The Future of AI in Healthcare
Every couple of years, "AI in healthcare" gets reinvented with the latest model class. In 2015 it was deep learning for radiology. In 2019 it was triage chatbots. In 2024 it is foundation models, agentic clinical workflows and ambient documentation. The narrative changes; the underlying problem — making care better and cheaper without breaking trust — does not.
What actually works today
1. Ambient clinical documentation
The single most economically important AI application in healthcare in 2024 is the doctor's note. Tools like Abridge, Suki, Nuance DAX and a dozen open-source equivalents listen to the consultation, write a SOAP note, code it for billing, and let the physician sign off in seconds. American studies put the physician time saved at 30–60 minutes a day. That is the difference between a sustainable career and burnout.
2. Radiology triage
AI doesn't replace radiologists. It reorders the worklist. Models trained to detect emergent findings (pulmonary embolism, intracranial haemorrhage, large pneumothorax) move the urgent scans to the top of the radiologist's queue. The throughput uplift is small but the patient-outcome uplift is significant.
3. Population health
Risk-stratification models that surface the 5% of a patient panel who account for 50% of the next year's spend. Not glamorous. Genuinely useful, especially for capitated payers.
What is around the corner
1. Foundation models for medical imaging
A single model trained on chest X-rays, then fine-tuned for a dozen specific tasks, outperforms a dozen task-specific models — and is far easier to maintain. Expect this to become the default architecture in 2025.
2. Multi-modal patient models
Combining notes, labs, imaging, vitals and genomics into one model that produces clinically useful predictions across all of them. The early results are promising; the regulatory path is murky.
3. Agentic clinical workflows
LLMs that can chase down a missing test, request a prior authorisation, follow up with a patient by SMS — the boring administrative work that consumes a third of clinical time. Big productivity prize, big safety question.
What is still hype
- "AI diagnoses everything from a photo of your tongue" apps. Still mostly snake oil.
- Generic LLM as a primary-care doctor. Not for a long time.
- Robotic surgery driven by AI in real time. The robot is real; the autonomy is mostly marketing.
The hard part: trust and regulation
The technical problems are largely solved. The hard problems are:
- Liability — when the AI is wrong, who is on the hook?

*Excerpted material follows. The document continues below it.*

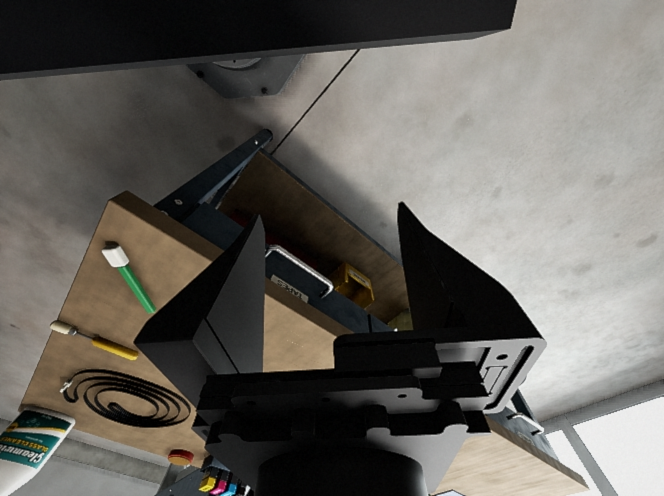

- Bias — every clinical dataset under-represents some population. The model will amplify it unless deliberately corrected.
- Workflow integration — even a perfect model is useless if it doesn't fit into the 12 seconds the doctor has between patients.
For Pakistan specifically
The local opportunity is enormous and unevenly distributed. Ambient documentation in Urdu (and our regional languages) is essentially unsolved — and would transform care delivery in any tier-2 city hospital. A small team with the right partnerships and a willingness to do the painful clinical-trial work could build the SS&C of South Asian healthcare AI. The next decade will reveal who does.